Now, I found myself a minority as a virgin.  If I told friends I couldn’t figure out why I felt nauseous or tired, the first response was often, “Ooo, you might be pregnant!” followed by confused or even disgusted stares when I explained why that was impossible.  Wearing my true love waits ring was about as cool as wearing buckle shoes and a jean jumper with a cat embroidered on the front of it.  I listened to lectures from peers and a few older adults about how I needed to find someone “sexually compatible” and how “unrealistic” it was for me to expect someone to be willing to stay with me when I wasn’t going to have sex until I was married.  I was “reminded” that I didn’t live with my parents anymore (oh, they don’t live in the dorms with me?  Huh, I never noticed…) and didn’t need to follow the rules they had set for me- and, if I tried to explain that it was God who had set those “rules,” they would respond, “Well, you think that because your parents taught you that God got to make all the rules.”  (How do you even respond to that one?!)

My mom had warned me many times that saving myself for marriage wasn’t going to be easy.  In addition to the peer pressure and the repeated dateless weekends, I found myself so overloaded on sexual innuendos and images that I began to wonder what I was saving myself for.  Sex was beginning to seem more like an animal act than anything else; so why couldn’t we just experience it with whoever we wanted, like my peers were doing?  Wasn’t the whole point of sex to have fun and feel good?

Thank God for the instruction I had had from my parents and church as a child and teenager- I had had more purity talks than I could count, and, more importantly, I had been taught to obey God, even when I didn’t understand why He made the rules that He did.  I continued to wear my True Love Waits ring and let the world know that no, my virginity was not available to anyone except my future husband.  I ended up graduating college without ever having a dating relationship, but I also graduated without needing any STD tests, without ever having to spend money on birth control, and having never had a pregnancy scare.  I guess that was worth it…

Now, as a college graduate, I am watching more and more of my friends enter into marriages- and I am hearing those that saved themselves talk about the beauty and the sacredness of a sexual relationship within marriage.  God has given me a glimpse into the truth about sex- society might make it out to be something dirty and animalistic, but, in truth, God created sex to be a small taste of His passion for His bride, the Church.  I have a feeling I won’t fully know this truth, though, until I experience His gift with the man He has chosen to be my husband.

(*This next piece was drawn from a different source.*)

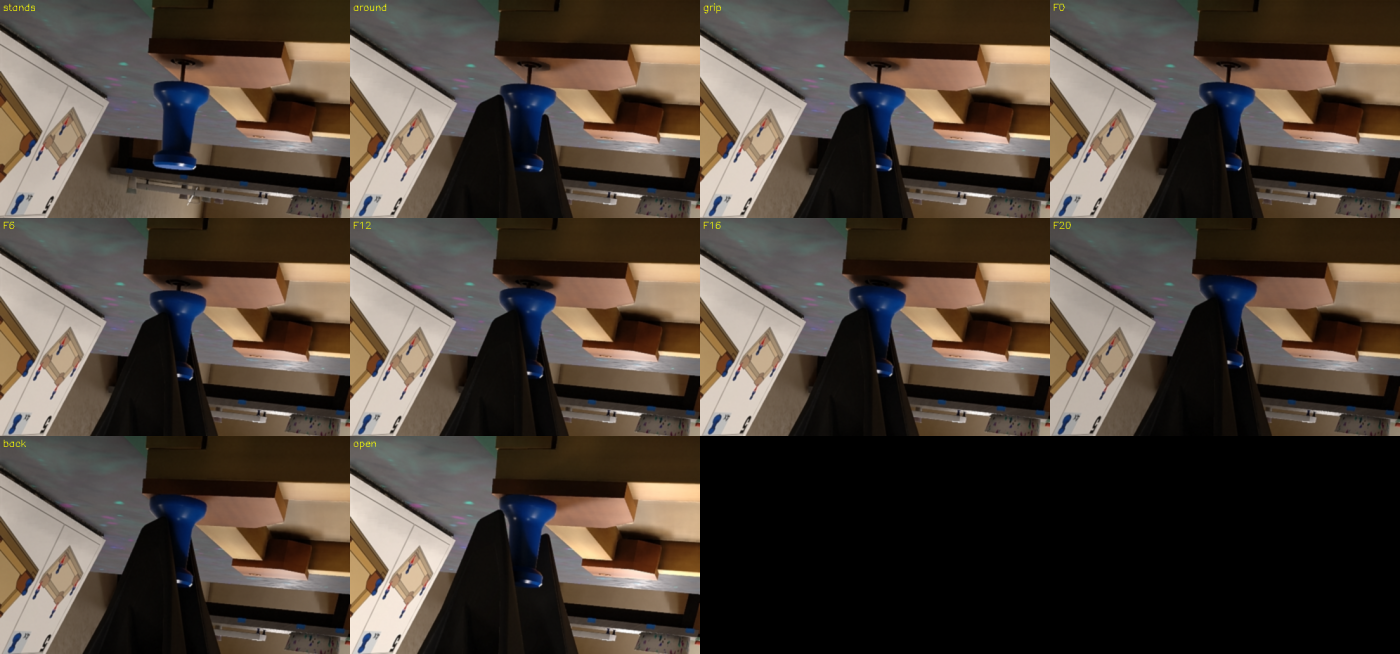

Something else has changed, too, though.  My peers, married or not, no longer laugh at me for wearing my True Love Waits ring.  They no longer lecture me about needing to get experience and find someone “compatible.”  Recently, I ran into a friend from high school- one of the most beautiful, popular girls in her class.  Being girls, our chat topic eventually turned to weddings, and we lamented the cost of bridesmaid dresses we had both had to purchase recently and how much people spend on weddings in general. 

“As ridiculous as the cost of weddings are, I hope you’ll go all out on something nice for your honeymoon,” she told me.  “Especially for the night of your wedding- that night is going to be amazing for you.  I can’t believe you’re 26 and still a virgin; I wish I had been strong enough to do that.”

I won’t lie and say it’s all going to be downhill from here- I have a feeling the biggest battle will be the final days before my wedding, when I am so head-over-heels in love with a man and know almost-for-sure that he’s the one for me.  But, for the most part, the taunting, the ridicule, and the disgust from my peers seems to be behind me.  I only shared one conversation I had- many of my friends are experiencing the results of premarital sex (and not just STDs or unplanned pregnancies- there is no contreceptive or “protection” that protects the heart and soul).  I’m sure I will fully appreciate God’s plan for sex and marriage on my wedding day, but, even now, as a 26-year-old virgin who is saving her first kiss for the altar, I think I am getting a taste of it.